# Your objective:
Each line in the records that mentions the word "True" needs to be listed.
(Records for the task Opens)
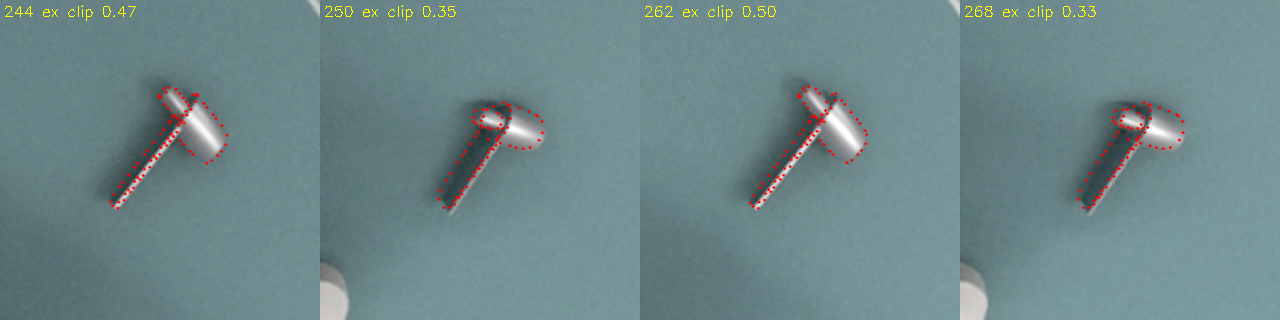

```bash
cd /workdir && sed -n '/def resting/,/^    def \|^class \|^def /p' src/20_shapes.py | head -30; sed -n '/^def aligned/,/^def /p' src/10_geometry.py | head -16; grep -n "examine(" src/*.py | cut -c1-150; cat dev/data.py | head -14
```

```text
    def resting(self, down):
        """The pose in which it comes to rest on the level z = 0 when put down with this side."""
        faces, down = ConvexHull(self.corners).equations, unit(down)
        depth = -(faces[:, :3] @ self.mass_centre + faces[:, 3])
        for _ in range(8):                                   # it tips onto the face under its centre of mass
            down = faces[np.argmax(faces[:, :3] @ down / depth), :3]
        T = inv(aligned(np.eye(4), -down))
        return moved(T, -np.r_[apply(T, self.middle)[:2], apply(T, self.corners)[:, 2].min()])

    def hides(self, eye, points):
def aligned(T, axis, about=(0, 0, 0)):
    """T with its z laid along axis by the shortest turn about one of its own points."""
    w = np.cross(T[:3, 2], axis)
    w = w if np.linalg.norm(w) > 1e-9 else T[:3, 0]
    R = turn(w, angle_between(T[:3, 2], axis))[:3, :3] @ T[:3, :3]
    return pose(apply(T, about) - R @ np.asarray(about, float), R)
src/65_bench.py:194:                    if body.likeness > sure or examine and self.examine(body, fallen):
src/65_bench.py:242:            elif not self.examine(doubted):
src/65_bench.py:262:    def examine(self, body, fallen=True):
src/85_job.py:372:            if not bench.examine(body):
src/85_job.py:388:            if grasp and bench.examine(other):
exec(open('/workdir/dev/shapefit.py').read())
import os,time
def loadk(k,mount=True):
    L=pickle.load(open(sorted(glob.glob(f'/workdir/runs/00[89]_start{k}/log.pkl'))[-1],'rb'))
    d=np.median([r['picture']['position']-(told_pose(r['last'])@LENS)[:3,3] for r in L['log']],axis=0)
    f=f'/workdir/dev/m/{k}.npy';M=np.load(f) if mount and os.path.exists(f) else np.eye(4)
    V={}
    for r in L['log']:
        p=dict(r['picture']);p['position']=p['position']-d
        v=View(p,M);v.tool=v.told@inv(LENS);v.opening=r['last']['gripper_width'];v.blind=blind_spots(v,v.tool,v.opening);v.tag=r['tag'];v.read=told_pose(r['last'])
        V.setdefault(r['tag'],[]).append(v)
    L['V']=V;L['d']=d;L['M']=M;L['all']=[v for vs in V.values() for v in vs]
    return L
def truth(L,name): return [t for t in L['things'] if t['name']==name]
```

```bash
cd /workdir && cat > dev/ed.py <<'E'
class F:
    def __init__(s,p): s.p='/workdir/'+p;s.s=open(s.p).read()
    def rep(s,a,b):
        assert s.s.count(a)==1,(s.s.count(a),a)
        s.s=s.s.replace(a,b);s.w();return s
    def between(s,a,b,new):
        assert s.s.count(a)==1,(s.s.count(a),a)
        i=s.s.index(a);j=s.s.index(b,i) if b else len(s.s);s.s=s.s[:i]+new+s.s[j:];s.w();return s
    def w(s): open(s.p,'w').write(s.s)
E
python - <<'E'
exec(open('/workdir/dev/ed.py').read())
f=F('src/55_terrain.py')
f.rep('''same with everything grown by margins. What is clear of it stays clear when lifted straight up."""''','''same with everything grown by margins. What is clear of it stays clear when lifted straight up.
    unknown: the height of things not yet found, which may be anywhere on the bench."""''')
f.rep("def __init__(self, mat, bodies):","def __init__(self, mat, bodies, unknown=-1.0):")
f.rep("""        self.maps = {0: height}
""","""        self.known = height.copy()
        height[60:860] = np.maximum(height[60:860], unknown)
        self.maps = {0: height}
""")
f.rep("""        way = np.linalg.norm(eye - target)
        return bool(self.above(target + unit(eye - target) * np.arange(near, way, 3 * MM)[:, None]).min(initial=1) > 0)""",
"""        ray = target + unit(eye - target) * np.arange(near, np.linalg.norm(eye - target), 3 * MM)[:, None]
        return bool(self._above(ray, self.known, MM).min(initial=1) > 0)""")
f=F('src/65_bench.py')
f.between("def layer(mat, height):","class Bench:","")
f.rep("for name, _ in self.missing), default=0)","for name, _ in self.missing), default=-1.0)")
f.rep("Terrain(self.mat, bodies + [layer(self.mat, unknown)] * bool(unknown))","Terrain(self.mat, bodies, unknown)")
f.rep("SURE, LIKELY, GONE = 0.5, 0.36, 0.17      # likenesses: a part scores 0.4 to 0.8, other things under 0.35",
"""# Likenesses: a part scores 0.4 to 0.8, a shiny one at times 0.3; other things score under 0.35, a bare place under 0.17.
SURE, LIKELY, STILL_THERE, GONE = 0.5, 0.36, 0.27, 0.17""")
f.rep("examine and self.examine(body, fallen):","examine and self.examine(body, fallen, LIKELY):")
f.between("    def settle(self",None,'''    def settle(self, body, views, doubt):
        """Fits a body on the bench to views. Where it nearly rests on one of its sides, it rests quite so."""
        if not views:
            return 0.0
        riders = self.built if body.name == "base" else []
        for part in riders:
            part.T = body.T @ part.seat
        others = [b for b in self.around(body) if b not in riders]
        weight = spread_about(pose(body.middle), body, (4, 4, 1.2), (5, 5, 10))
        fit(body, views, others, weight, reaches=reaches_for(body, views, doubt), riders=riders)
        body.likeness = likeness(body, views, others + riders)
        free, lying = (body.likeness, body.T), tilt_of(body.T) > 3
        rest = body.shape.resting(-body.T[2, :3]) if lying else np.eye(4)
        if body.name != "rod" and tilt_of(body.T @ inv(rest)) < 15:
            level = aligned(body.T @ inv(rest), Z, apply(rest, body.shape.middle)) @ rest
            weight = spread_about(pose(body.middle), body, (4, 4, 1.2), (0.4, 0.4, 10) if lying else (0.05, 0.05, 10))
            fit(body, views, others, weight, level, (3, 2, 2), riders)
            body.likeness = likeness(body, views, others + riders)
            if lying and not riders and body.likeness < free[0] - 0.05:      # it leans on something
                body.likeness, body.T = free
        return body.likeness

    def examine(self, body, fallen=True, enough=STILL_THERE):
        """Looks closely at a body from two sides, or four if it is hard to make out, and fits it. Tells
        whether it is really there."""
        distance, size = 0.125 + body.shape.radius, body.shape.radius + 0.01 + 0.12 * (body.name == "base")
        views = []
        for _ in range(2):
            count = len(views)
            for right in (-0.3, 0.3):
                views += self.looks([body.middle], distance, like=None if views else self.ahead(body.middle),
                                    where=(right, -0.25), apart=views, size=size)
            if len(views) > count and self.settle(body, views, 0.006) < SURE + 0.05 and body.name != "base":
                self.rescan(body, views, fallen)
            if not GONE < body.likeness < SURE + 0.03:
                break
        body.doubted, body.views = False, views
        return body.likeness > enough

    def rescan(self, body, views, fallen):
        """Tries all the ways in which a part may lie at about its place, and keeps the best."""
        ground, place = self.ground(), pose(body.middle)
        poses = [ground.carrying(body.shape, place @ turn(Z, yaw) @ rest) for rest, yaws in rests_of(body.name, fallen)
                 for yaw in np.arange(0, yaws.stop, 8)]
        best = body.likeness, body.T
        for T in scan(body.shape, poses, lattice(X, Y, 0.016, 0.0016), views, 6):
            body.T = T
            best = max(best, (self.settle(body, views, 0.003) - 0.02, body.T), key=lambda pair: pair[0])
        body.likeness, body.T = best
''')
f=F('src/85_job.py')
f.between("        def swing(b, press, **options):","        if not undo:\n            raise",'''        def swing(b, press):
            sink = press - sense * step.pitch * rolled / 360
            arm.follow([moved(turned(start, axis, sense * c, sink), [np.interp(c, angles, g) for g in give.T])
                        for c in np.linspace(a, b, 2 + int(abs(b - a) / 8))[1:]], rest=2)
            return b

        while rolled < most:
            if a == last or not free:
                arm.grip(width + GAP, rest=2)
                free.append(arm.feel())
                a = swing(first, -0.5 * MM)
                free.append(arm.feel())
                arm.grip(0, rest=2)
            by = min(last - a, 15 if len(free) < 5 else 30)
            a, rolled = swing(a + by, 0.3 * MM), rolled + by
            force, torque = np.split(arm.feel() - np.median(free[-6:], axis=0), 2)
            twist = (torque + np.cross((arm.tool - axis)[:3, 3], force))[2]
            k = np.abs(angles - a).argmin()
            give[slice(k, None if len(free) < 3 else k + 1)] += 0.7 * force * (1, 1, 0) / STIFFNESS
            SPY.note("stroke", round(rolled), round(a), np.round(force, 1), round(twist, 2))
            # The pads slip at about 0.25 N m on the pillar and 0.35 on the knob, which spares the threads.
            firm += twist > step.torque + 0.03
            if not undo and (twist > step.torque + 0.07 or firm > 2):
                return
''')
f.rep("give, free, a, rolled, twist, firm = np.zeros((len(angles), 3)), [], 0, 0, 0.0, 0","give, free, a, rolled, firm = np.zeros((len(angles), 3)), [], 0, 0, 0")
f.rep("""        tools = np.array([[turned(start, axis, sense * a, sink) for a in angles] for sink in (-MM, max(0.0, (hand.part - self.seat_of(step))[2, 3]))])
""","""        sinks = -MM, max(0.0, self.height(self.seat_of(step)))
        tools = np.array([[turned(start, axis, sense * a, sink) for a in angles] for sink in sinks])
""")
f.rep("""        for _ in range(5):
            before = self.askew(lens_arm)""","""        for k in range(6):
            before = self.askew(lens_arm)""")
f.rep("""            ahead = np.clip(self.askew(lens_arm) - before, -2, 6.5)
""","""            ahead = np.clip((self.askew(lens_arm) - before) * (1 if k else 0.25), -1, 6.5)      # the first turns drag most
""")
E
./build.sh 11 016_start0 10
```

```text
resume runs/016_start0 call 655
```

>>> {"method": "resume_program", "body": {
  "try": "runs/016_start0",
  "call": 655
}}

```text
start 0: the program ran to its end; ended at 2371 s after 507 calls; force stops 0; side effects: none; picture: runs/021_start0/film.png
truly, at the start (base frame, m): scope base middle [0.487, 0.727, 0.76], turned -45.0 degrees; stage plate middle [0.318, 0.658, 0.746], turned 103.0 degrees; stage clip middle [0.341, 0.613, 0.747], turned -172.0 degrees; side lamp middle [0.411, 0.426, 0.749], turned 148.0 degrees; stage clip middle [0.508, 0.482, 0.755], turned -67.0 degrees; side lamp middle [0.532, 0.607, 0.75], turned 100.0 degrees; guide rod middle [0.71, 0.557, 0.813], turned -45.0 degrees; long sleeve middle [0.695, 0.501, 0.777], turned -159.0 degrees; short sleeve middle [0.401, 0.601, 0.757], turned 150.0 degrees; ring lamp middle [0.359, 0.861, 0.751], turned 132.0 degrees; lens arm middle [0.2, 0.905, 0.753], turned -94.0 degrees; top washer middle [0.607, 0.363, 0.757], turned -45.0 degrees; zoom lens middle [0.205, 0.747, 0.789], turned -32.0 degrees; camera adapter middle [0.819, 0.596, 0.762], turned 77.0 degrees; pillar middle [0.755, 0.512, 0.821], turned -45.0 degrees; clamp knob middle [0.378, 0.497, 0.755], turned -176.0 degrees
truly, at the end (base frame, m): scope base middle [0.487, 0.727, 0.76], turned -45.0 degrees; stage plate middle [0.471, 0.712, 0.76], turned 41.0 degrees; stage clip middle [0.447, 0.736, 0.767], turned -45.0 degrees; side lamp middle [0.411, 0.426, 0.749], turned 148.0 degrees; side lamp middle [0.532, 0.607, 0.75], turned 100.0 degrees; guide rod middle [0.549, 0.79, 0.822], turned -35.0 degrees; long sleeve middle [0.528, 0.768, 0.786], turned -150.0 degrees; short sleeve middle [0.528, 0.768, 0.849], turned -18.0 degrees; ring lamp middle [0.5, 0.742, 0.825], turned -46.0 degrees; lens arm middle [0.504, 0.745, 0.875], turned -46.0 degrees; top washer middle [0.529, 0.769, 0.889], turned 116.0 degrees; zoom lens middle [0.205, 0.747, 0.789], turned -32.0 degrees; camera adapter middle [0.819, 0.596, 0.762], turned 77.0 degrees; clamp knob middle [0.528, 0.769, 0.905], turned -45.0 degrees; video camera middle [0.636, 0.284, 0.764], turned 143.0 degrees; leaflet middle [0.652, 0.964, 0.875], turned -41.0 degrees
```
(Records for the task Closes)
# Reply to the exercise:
src/65_bench.py:262:    def examine(self, body, fallen=True):
def loadk(k,mount=True):
    def examine(self, body, fallen=True, enough=STILL_THERE):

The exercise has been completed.